Advanced biological seal for soft tissue integration

Abstract

Peri-implantitis, an inflammatory condition occurring in the supportive tissues around dental implants, is triggered by a dysbiotic biofilm that grows on implant and/or abutment surfaces. Consequently, the entire surface becomes a notorious culprit, fostering bacterial adhesion that might lead to progressive loss of supporting bone. From a preventive standpoint, the goal is to thwart disease initiation directly, through antimicrobial surfaces, or through coating materials developed for soft tissue integration on abutment surfaces. We have created both definitions: direct and indirect strategies to prevent peri-implantitis. The classificatory approaches related to coating strategies for peri-implantitis management, will be considerate for publication in Periodontology 2000. Indirect strategies aim to promote biological sealing by focusing on modifying abutment surfaces.

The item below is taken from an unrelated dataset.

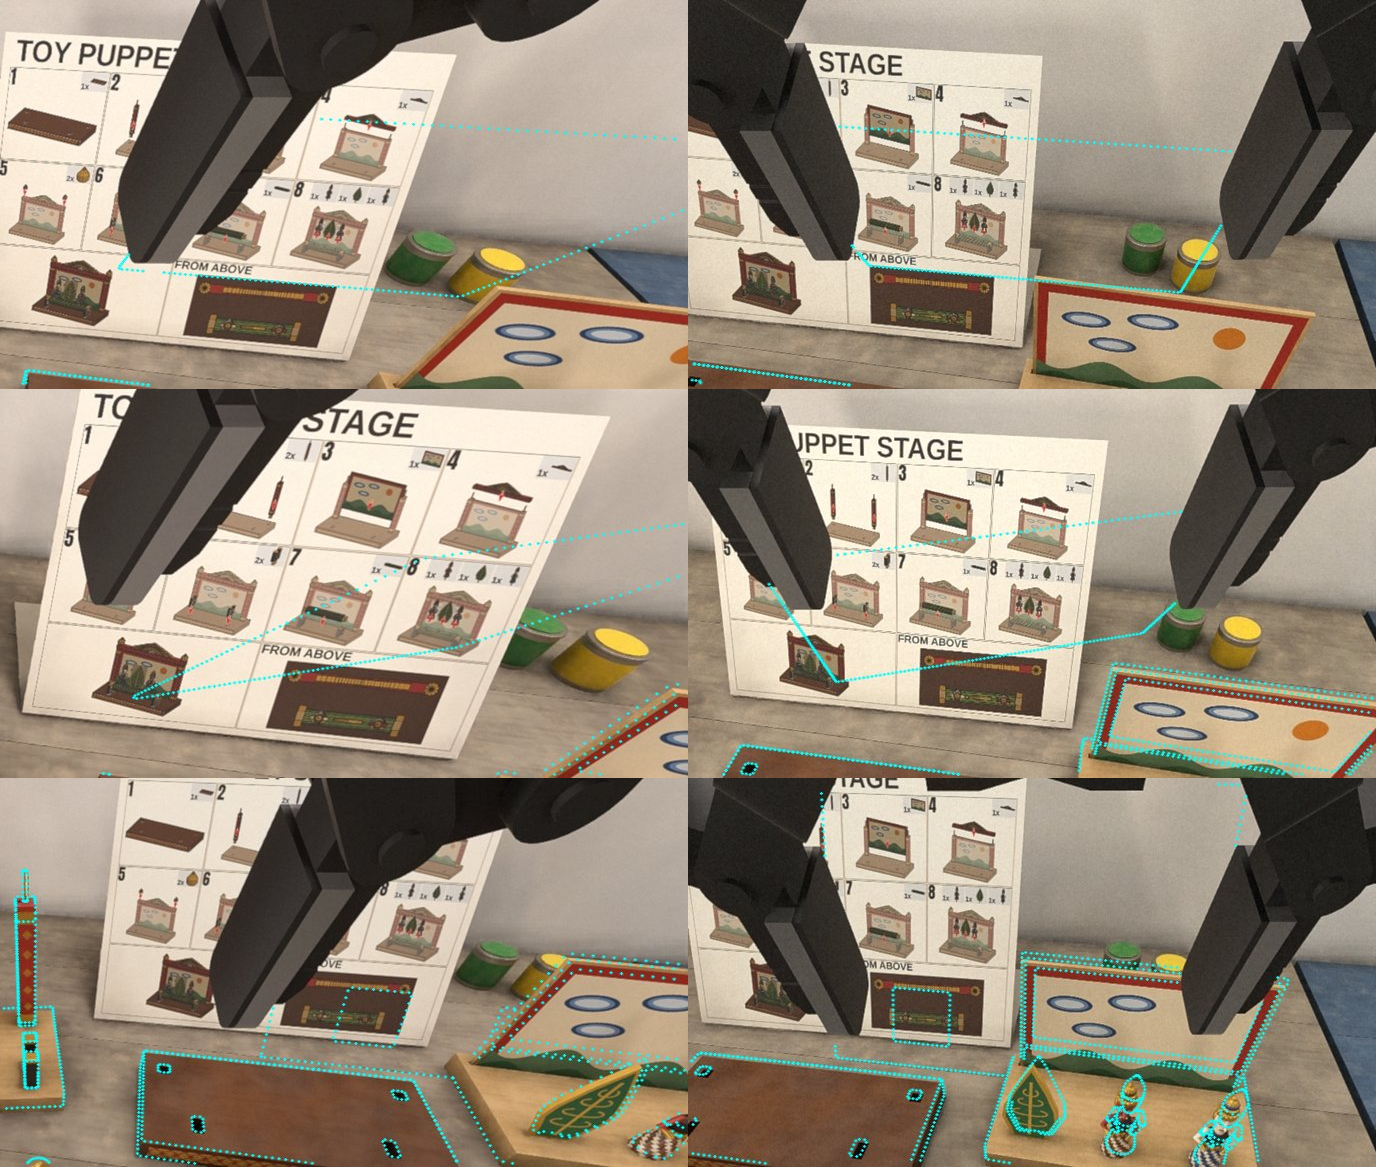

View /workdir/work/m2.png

Here, we will develop a nonresponsive/biological and simple coating to are gear towards achieving soft tissue integration by constructing a specialized surface capable of redirecting collagen fibers and proteins from hemidesmosomes, enabling their insertion into the abutment components. A detailed multilayer coating characterization will be performed by different microscopy and spectroscopy approaches to probe physical and chemical properties. Coating stability of nonresponsive/biological film on Ti discs will be confirmed under neutral, acidic and alkaline pH, mimicking the hostility of the oral environment. Further physical tests will be also performed by toothbrushing process. The coating applicability will be confirmed through cell viability tests and the soft tissue integration propose will be confirmed by adhesion force measurements between epithelial cells and coating in comparison to commercial titanium surfaces. To deep learning the effect of nonresponsive/biological film on live cells shape, we will explore a key technology through AFM analysis. Finally, to further examine the wound healing process and the toxic effects of nonresponsive/biological film, a collage matrix will be confectioned surrounding abutments components and the ability of fibroblast-derived cells decrease the size of the wound via collagen contraction and the inflammatory response through cytokine production will be evaluated at 1, 5, 10 and 15 days.